Many years ago, my wife lent a former colleague a large sum of money to divert the various wolves at his door. The toothy vanguard of the slaverers was the IRS, which had not had a nibble of the smallest knucklebone for several years.
A year later, passing through, we dropped by his home for coffee. His silence on the matter implied that financial disaster still loomed, so we tactfully forbore to raise the question of the loan. But he told us proudly that he had spent a large sum on getting financial advice – of which the most memorable suggestion was that he should purchase a mobile home trailer so that he and his family could go on vacation more cheaply. We can only assume that the advisor was silent about paying off debts to friends like us, who could not themselves actually afford a vacation at the time. A decade later, we have had no return from our eleemosynary investment.
I often wondered why he thought paying $500 for financial advice was a good investment of money he did not have. Why not buy a book? But that was before so-called self-help books became the best-sellers. If all these authors are so good at making money, then why are they wasting time writing books which, I know from personal experience, gives limited fame and even more limited fortune?
Last time I checked out the local bookstore for this column, the self-improvement authors had conscripted such luminaries as Attila the Hun, Winnie the Pooh and Jesus Christ to lend their names to the trite fatuities that pass for inspiration in these benighted modern days.
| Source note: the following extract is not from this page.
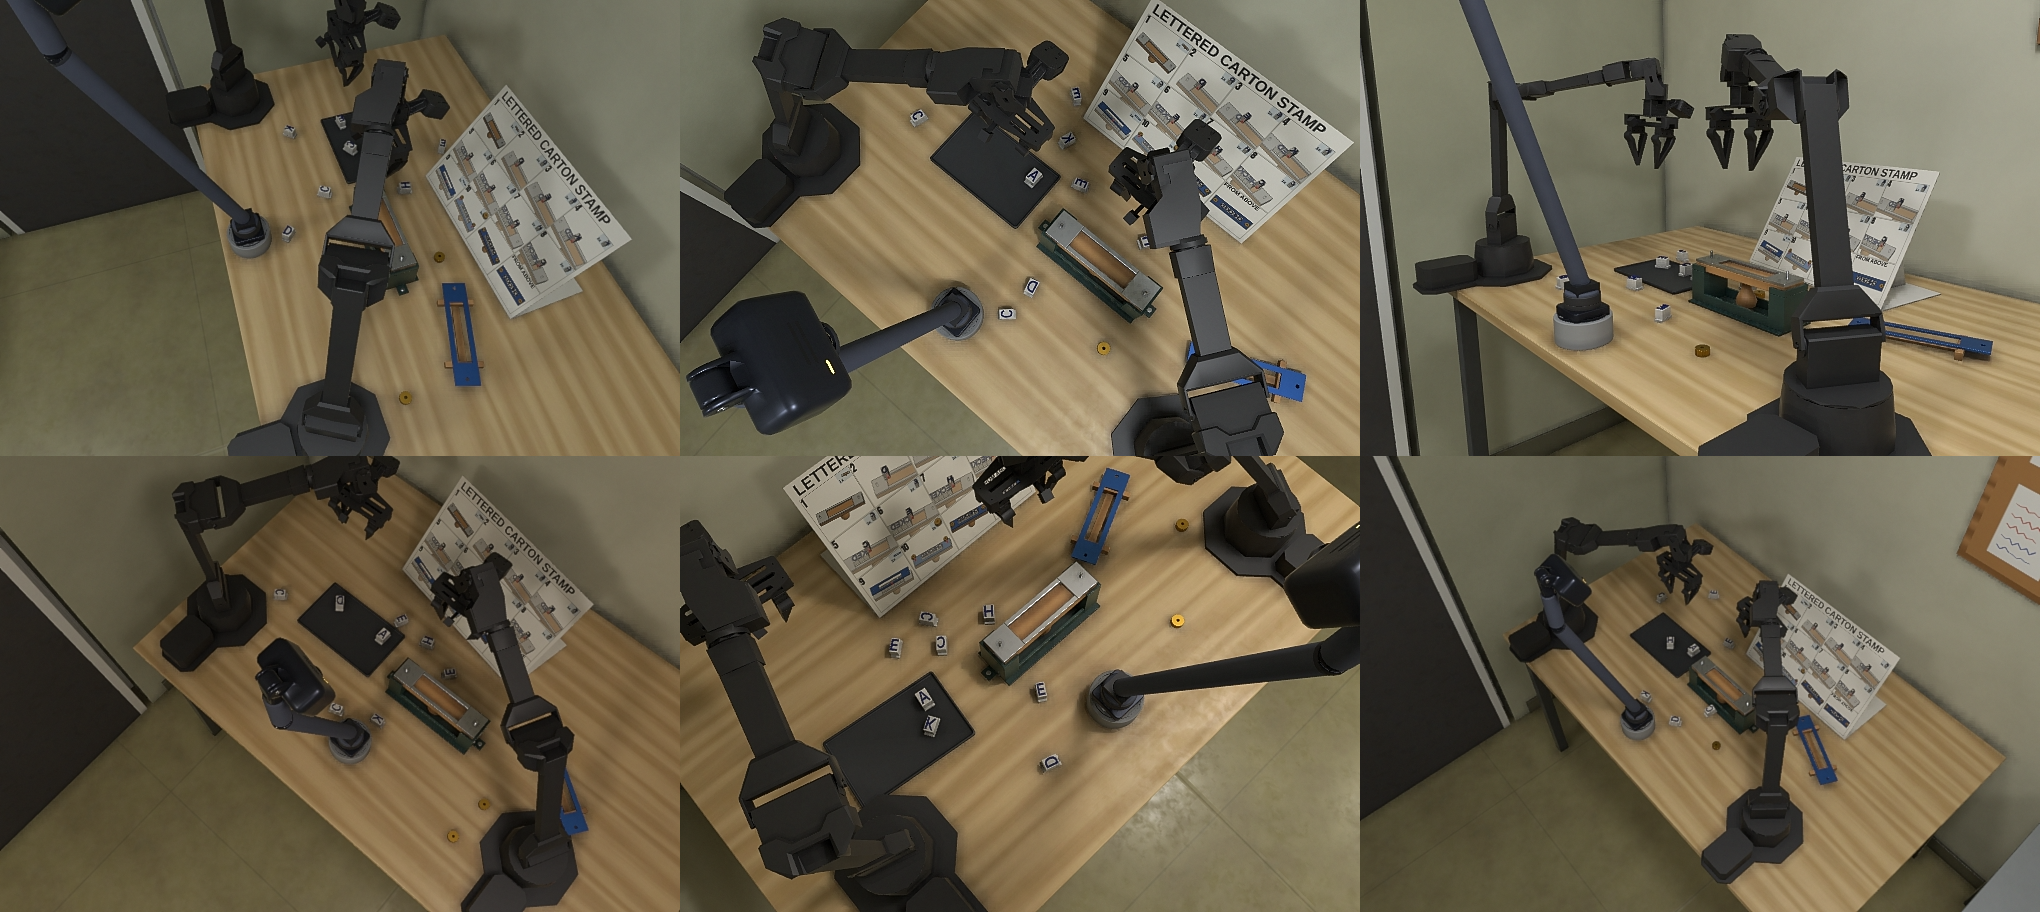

Now, the Beardstown Ladies continue unabashed despite the failure of their claims to stand up to closer audit. However there is new if somewhat gelatinous grist for the mill with Wall Street Wit And Wisdom, a slim volume that wastes shelf space not far from Shakespeare On Leadership, a selection of quotes marred by simplistic ‘translations’ of the original pith. More interestingly, Die Rich and Tax Free seems to harmonize well with one that could almost have been written by Agatha Christie, How to Inherit Money.
Working with animals
As I browsed, the Dow was downing rapidly, so Bear Market Baloney seemed to be carrying its own rebuttal in its title. But for more baloney with bears, Winnie the Pooh has added two new titles to his repertoire. As I remember, the amiable ursine was best known for getting his head stuck in honey jars – a fairly potent metaphor for people getting hooked on an ever-soaring index, but this aspect seems to be missing from the works.
However, for pet-lovers, there is a regular menagerie of other zoological inspirational aspirants such as Swim With the Sharks Without Being Eaten Alive, The Pig and the Python, and intriguingly, but one suspects uselessly, Teaching the Elephant to Dance.
In the same vein, but introducing the macho wing of the advisors, is Lions Don’t Need to Roar. This pandering to the self-image of the Wall Street mouse-rider as the mighty hunter continues with A Journey Into the Heroic Environment: The Hunter and the Hunted. Joining in the Conan-the-Broker vein are The Rogue Warriors and Leadership Secrets of the Rogue Warrior. Having squeezed Sun Tze’s Art of War for all its dubious relevance, there are now no less than four editions of the Book of the Five Rings, which purports to relate a Japanese classic on individual combat to modern business life. But when Samurai worriers lost, they did not run off with huge options and pay-offs – they disemboweled themselves. It would probably do no end of wonders for corporate leadership if this principle were rapidly reintroduced but it would take a very serious market correction before we could get it on the agenda. Still Calpers might be interested.
Now, one would hate to personalize, but just as a good ale needs no bushel, good authors don’t need to festoon their title pages with degrees. So Financial Freedom on $5 a Day by Chuck Chakrapani, MSc PhD CIM, is never going to be at the top of my beach-time reading list.
Nor would Gay Money, Gay Finances in a Straight World send out the right signal from the deck chair. Straight Finances in a Crooked Wall Street strikes me as entirely more appropriate, but I haven’t written it yet. Anyway, the whole point about money is that it is ungendered, which is why Suddenly Single, Savvy Investing for Women or A Girl Needs Cash clearly have more to do with marketing than imparting advice.
Perhaps my favorite was the reprint of John Paul Getty’s How to Be Rich, which I hope tells it like is: strike oil just as the auto age gets going and let the money flow. It certainly has more of the ring of truth than the hair oil inherent in a self-help book like The Wealthy Barber. In my experience, even the most hands-on rich guys and gals do not delve in others’ dandruff. Although they may well sell snake oil to the purchasers of the best-seller lists, if it pays enough. Personally, I’m off to start writing The Gay Animal Lover’s Guide to Unarmed Combat on Wall Street.